Balance of power established, negotiations now possible

Destruction_of_Russian_tanks_by_Ukrainian_troops_in_Mariupol_(3)

The successive victorious advances of the Ukrainian army in Izium, Lyman, and on the Kherson front, indicate that it has succeeded in establishing a balance of power to its advantage against its Russian aggressor.

It is more maneuverable, more motivated, and better equipped than he is. Ukraine and its Western allies have already shown on the ground that Vladimir Putin made a strategic mistake by invading his neighbour.

Now that the military balance has been established on the front, political negotiation between Russians and Ukrainians is once again possible. This is what the major powers, permanent members of the UN Security Council, want. 

Best allies of Ukraine since the Mayan revolution of 2014, the Americans have, through the quality of their intelligence and military deliveries, contributed greatly to the victorious resistance of Ukrainian units. But they are not all up to no good, far from it.

President Biden’s urgency is now to avoid an escalation of the conflict – a nuclear ‘Armageddon’ – and if possible to achieve a ceasefire.

His intelligence services have leaked to the press that the assassination of Russian nationalist Daria Dugina in a car bombing in Moscow on August 2 was the work of the Ukrainians. A way of telling them not to go too far. US officials are sensitive to Trump’s October 9 speech, which accuses them of leading the world to a nuclear apocalypse.

Some commentators have explained that the Russian army is in a general stampede, that the rear is losing morale, that the end of Putin’s regime is near, that it is 1917. At this stage, it is advisable to be cautious and not to take one’s desires for realities.

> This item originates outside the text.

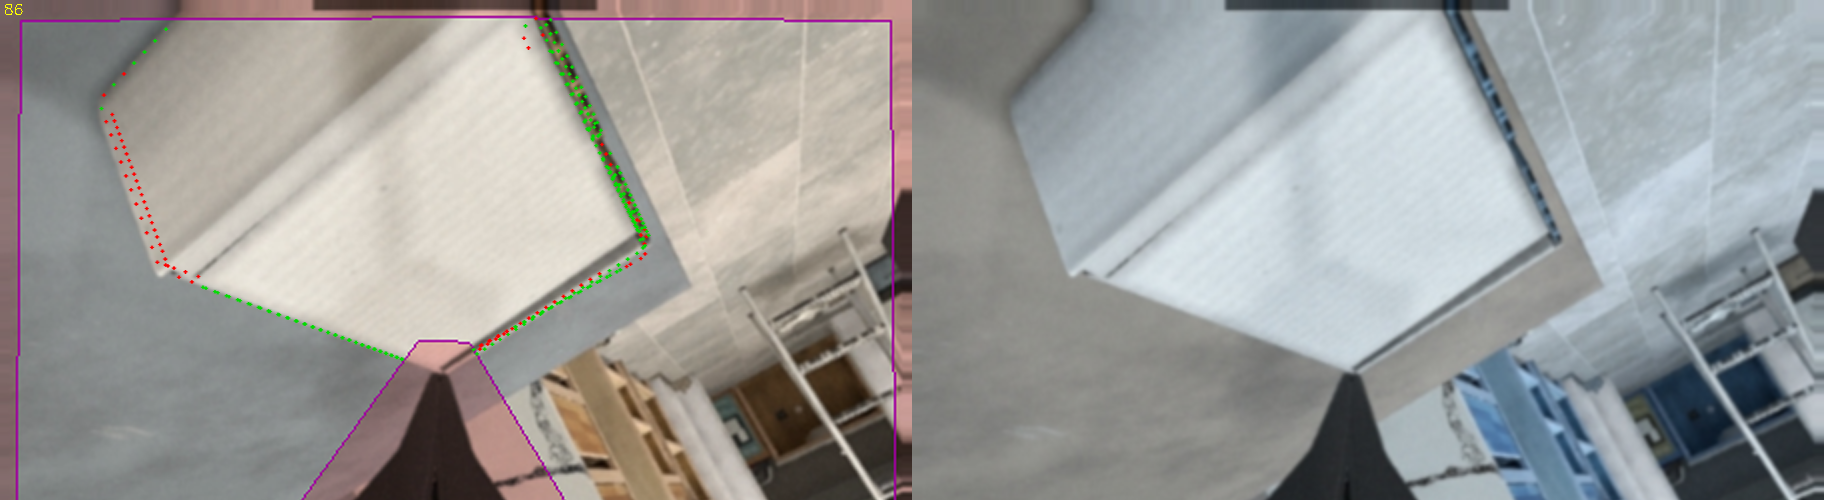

Of course, everyone would like Putin to resign, for Russia to return wisely to its 1991 borders, to give up its influence on its neighbours, to build a democratic state under the rule of law at home, to reduce the size of its army, to give up its nuclear weapons, to become a kind of great and peaceful Poland, and to establish ties of respect and friendship with Ukraine, which the West would have first purged of its endemic corruption.

But this pink scenario has very little chance of coming true. The great Western feast is not for tomorrow. 

First of all, Putin, who is considered a centrist at home, is neither going nor gone. The few independent polls say that the majority of the Russian population still supports him. A military coup against him is unlikely, as he is well guarded by the all-powerful FSO. This Federal Protection Service of the Russian Federation, directly dependent on President Putin, has at least 30,000 well-armed agents.

Then, facing the Ukrainian army, the Russian army does not have the quality, but it has the quantity. It will no longer launch daring offensives, but will bury itself at the limits of its conquests and wait firmly for possible Ukrainian attackers. Any attack on Russian infrastructure – like the one on the Kerch Bridge – will be met by bombing Ukrainian cities, as it did on October 10.

The fact that the Ukrainian army is proud of its successes does not mean that it is not tired. The Ukrainians want to spare the lives of their young soldiers as much as possible. An offensive to break through an entrenched and reinforced Russian front line may be considered too costly in human terms by the elected authorities of Ukraine.

In the annexed Donetsk oblast, young pro-Russian people will fight fiercely, as their towns were shelled by Ukrainian artillery from 2015 to 2022. Ukrainians have a modern mentality: recovering a lost Alsace-Lorraine is desirable, but this does not allow sacrificing half a generation of young men. 

The great difficulty of a Russian-Ukrainian negotiation is that it will have to save the face of the authorities in Moscow as well as in Kiev to have any chance of success. Today, no one has yet found the miracle recipe. But it may reopen the direct channel between William Burns, director of the CIA and former ambassador to Moscow, and Nikolai Patrushev, the very influential secretary of the Russian Security Council.  

European states that encourage the Ukrainians to take back Crimea by force are unrealistic. For the people of Crimea feel Russian and they would defend themselves. Such an offensive would galvanize the response of the whole of Russia. 

In order to prevent this regional conflict from becoming global, the urgent need today is to silence the extremists on both sides. And to open the way for the resumption of Russian-Ukrainian negotiations.